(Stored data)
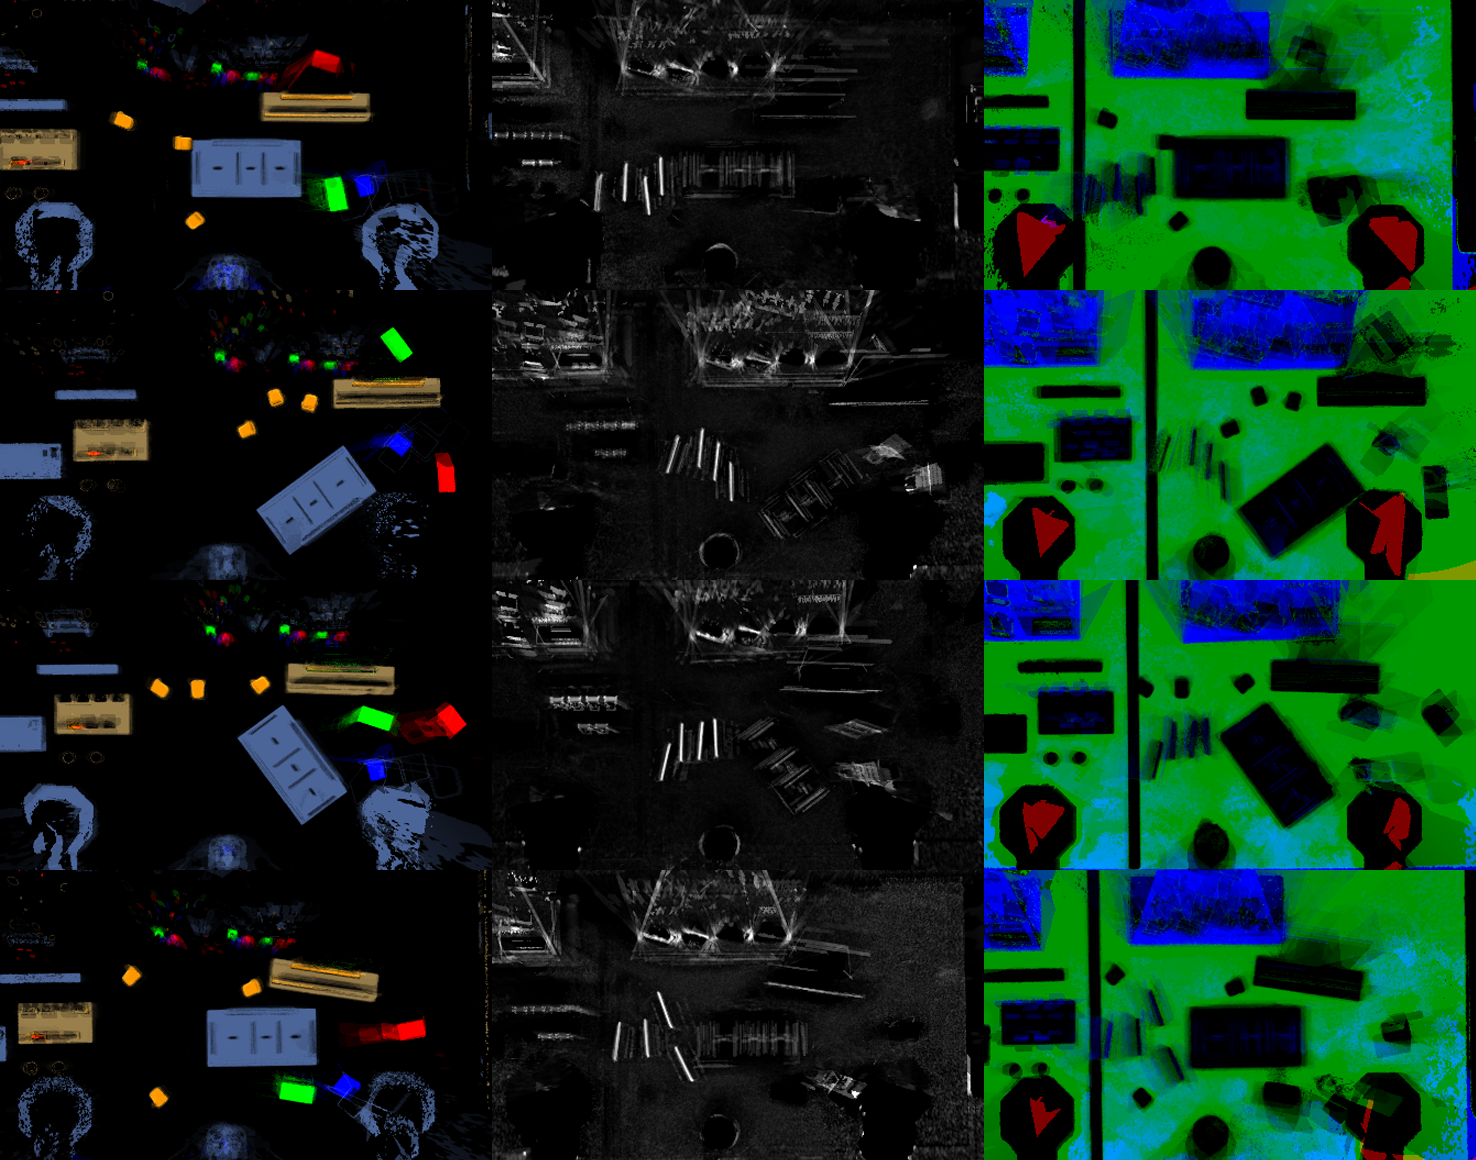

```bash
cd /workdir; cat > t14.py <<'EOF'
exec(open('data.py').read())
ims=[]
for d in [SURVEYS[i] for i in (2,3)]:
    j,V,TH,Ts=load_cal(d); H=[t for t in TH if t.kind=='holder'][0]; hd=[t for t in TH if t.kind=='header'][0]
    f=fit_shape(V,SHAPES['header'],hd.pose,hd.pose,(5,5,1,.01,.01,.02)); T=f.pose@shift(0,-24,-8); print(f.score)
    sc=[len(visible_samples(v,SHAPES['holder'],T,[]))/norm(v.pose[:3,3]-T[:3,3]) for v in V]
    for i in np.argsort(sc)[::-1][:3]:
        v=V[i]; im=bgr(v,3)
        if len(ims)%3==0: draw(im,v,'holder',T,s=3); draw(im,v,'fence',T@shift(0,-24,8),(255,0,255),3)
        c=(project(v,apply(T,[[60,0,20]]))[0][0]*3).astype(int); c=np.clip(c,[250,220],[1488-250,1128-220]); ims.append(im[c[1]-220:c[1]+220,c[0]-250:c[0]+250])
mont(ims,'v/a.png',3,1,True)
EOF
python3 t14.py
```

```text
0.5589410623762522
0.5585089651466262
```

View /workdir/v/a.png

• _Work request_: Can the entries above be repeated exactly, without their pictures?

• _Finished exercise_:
```bash
cd /workdir; cat > t14.py <<'EOF'
exec(open('data.py').read())
ims=[]
for d in [SURVEYS[i] for i in (2,3)]:
    j,V,TH,Ts=load_cal(d); H=[t for t in TH if t.kind=='holder'][0]; hd=[t for t in TH if t.kind=='header'][0]
    f=fit_shape(V,SHAPES['header'],hd.pose,hd.pose,(5,5,1,.01,.01,.02)); T=f.pose@shift(0,-24,-8); print(f.score)
    sc=[len(visible_samples(v,SHAPES['holder'],T,[]))/norm(v.pose[:3,3]-T[:3,3]) for v in V]
    for i in np.argsort(sc)[::-1][:3]:
        v=V[i]; im=bgr(v,3)
        if len(ims)%3==0: draw(im,v,'holder',T,s=3); draw(im,v,'fence',T@shift(0,-24,8),(255,0,255),3)
        c=(project(v,apply(T,[[60,0,20]]))[0][0]*3).astype(int); c=np.clip(c,[250,220],[1488-250,1128-220]); ims.append(im[c[1]-220:c[1]+220,c[0]-250:c[0]+250])
mont(ims,'v/a.png',3,1,True)
EOF
python3 t14.py
```

```text
0.5589410623762522
0.5585089651466262
```

View /workdir/v/a.png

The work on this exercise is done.